そこで、マウは思いきって、地面に落ちているくの字に曲がった木の枝を、疾風の後頭部に向かって投げてみる事にしました。
とても軽く、山なりに。
「えい」
マウの投げた木の枝は、乱暴に振り回している疾風の片手剣をすり抜け、狙い通り後頭部に当たってしまいます。そして、その鈍い音は森中に響き渡り、疾風は何も言わずその場で倒れてしまいました。
「きゃああああぁぁぁぁーーーー!!!! 疾風ぇー! 大丈夫ぅ!?」
マウは一目散に疾風の元に駆けていくと、地面に木の杖を置いて疾風の背中を揺さぶります。
「ごめんね! ごめんね! まさか本当に当たるとは思わなかったの!」
ですが、疾風は一向に起きる気配がありません。
「疾風……まさか……」
マウの脳裏に最悪の事態がよぎります。
「やだ……起きて! 起きてよ!! 疾風!!」
涙ぐみながら、懸命に疾風の背中を揺さぶるマウ。
……と、その時でした。
「ううん……」
疾風が、うめき声をあげます。
「疾風!!」
安堵の声をあげるマウ。疾風はゆっくりと目を開けると、両手で上半身を起こします。
「……私、何してたんだっけ……?」
地べたに座りながら辺りを見渡す疾風。マウは、そんな疾風を後ろめたい気持ちで声をかけます。
「大丈夫、疾風? 後ろ頭、たんこぶ出来てるよ?」
それを聞いた疾風は、腫れた後頭部を確認する様に擦ります。
「……そうだった!」
そして、地面に片手剣を突き刺すと、それを杖代わりにしてふらつく身体に鞭うちながらも何とか立ち上がります。
「マウ! 私、今うしろから攻撃されたの!! 何処かに魔物が潜んでるかも!?」
疾風は、懸命に片手剣を構え、マウに周囲を警戒するよう呼び掛けますが、マウはそれをとても申し訳無さそうに否定します。
「あ……あのね、疾風。違うの……」
「違うって、何が!?」
真剣な眼差しで辺りを見渡す疾風に、マウは胃の痛くなる想いで語ります。
「疾風の後ろのたん瘤……私のせいなの……」
「そう! だからマウも……なんですと?」
疾風はあまりに驚愕な事実に、目を白黒させてしまいます。
「だ……だからね……私が、疾風の後頭部目掛けて木の枝を『えい』って……」
「……え? マウが……? どうして……?」
「疾風があまりも興奮して片手剣を振り回すものだから……何か当てればおさまるかなー……って思って……」
それを聞いた疾風は気が抜けてしまったのか、崩れ落ちる様に地べたに座りこんでしまいました。
「そっか……マウだったんだ……殺気がないから判らなかった……」
「……疾風? それ、どういう意味?」
「ううん……何でもない!! 魔物じゃなくて良かったなって事!!」
「……??」
……マウは、疾風の漏らした言葉の意味を探ろうとしてみますが、良く理解出来ませんでした。
疾風は、そんなマウに向かって頬を赤らめながらこう言いました。
「なんか、気が抜けたらお腹空いちゃった」
「もう、疾風ってば!」
マウは、軽く握った左手を口元に添えると、くすりと笑みを浮かべます。
「でも、そうだね。疾風の言う通り、そろそろ何か食べるものを探しに行かないと、辺り一面見えなくなるかも」
マウがそう言って周りを見渡すと、辺りは少し薄暗くなっていました。それを聞いた疾風は、片手剣を掴んでいた両手に力を入れ、マウの言葉に賛同するかの様に立ち上がります。

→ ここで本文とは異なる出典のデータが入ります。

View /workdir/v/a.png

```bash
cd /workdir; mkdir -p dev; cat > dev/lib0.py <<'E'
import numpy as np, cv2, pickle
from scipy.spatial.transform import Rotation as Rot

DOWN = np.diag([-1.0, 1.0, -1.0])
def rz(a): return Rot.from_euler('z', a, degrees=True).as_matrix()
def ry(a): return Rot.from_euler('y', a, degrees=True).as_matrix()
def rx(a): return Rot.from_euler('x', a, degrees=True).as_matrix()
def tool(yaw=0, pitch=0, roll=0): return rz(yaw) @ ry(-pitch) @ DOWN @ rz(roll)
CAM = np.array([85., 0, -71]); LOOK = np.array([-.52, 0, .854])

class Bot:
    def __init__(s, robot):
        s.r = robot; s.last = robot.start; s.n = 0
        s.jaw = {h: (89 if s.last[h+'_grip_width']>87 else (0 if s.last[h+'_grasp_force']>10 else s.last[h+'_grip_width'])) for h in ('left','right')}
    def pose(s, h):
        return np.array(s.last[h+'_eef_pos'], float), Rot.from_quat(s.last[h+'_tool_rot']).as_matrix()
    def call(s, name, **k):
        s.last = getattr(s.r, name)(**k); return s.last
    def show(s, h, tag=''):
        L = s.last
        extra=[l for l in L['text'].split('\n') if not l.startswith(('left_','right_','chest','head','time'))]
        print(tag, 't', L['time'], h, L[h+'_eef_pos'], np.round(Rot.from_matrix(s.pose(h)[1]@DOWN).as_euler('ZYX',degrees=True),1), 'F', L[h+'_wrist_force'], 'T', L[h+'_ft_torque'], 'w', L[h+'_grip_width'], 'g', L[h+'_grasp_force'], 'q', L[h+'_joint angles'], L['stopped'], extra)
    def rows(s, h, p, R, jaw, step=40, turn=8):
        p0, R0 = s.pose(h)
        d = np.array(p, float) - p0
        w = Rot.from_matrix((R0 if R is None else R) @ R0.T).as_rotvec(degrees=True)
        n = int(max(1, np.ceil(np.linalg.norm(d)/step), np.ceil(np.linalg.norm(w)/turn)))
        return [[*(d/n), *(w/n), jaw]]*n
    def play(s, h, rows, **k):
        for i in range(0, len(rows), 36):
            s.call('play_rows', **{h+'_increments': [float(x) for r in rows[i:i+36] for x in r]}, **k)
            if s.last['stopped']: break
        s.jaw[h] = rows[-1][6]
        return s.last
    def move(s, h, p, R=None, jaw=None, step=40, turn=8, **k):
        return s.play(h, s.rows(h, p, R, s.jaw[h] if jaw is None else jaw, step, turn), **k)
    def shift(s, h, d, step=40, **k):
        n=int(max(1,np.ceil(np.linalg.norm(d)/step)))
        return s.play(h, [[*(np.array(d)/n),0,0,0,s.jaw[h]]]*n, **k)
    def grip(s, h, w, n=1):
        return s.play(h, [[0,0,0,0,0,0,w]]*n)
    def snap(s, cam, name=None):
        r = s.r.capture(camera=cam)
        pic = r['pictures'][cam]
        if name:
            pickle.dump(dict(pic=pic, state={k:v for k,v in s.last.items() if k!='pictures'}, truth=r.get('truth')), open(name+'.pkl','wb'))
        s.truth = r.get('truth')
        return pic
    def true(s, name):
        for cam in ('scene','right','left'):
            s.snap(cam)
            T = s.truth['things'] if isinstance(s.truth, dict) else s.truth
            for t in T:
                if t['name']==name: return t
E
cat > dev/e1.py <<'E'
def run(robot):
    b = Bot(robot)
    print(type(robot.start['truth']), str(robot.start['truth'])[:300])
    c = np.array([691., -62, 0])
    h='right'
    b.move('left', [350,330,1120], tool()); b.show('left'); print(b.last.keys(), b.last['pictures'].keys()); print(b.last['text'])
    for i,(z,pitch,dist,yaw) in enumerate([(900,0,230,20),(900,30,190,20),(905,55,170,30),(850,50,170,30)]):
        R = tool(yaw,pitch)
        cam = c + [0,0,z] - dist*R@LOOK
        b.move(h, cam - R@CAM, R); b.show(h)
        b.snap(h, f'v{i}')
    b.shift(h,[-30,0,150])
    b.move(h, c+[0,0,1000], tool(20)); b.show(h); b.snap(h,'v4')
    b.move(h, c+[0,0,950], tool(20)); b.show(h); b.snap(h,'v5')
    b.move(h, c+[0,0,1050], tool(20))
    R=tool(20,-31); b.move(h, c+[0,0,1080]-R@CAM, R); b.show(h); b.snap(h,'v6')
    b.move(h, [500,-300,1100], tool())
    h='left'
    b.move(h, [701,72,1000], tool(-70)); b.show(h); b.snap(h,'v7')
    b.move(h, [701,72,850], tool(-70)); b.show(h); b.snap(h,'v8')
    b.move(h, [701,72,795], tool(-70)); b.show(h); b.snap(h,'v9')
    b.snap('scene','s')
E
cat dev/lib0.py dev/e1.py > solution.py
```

「じゃあ、どの辺探しに行く? 多分、茸とかしかないと思うけど」
疾風は癖なのか、また頭の上で片手剣を振り回しながら、話し合いを始めます。
しかし、ここは魔界。全く土地勘がないマウは、至極まともな答えを返します。
「……どこって……魔界来たの初めてだから、良く解らないよ……」
「ですよねぇ……」
ふたりの間に数十秒の沈黙が流れ……その間、森には疾風の片手剣を振り回す風切り音だけが響きました。
「ま……こうしててもしょうがないや……」
突如、疾風は振り回していた片手剣を流水のような淀みない動きで、もと来た道に向かって突き出します。片手剣の動きにつられ、もと来た道を振り向くマウ。
「……どうするの?」
「確か、来る途中に小さな川が流れてる所があったわよね? 一旦通って来た道なら迷う事も無いだろうから、今日はそこで何か食べられるものがないか、探してみましょう?」
「え? 一回戻るの?」
「じゃあ、今からどこか他の場所、探してみる?」
「……それはちょっと……」
そういう事になりました。
魔物の出番はあるのか、無いのか……いったいどっちだ!?(く、苦しい!!)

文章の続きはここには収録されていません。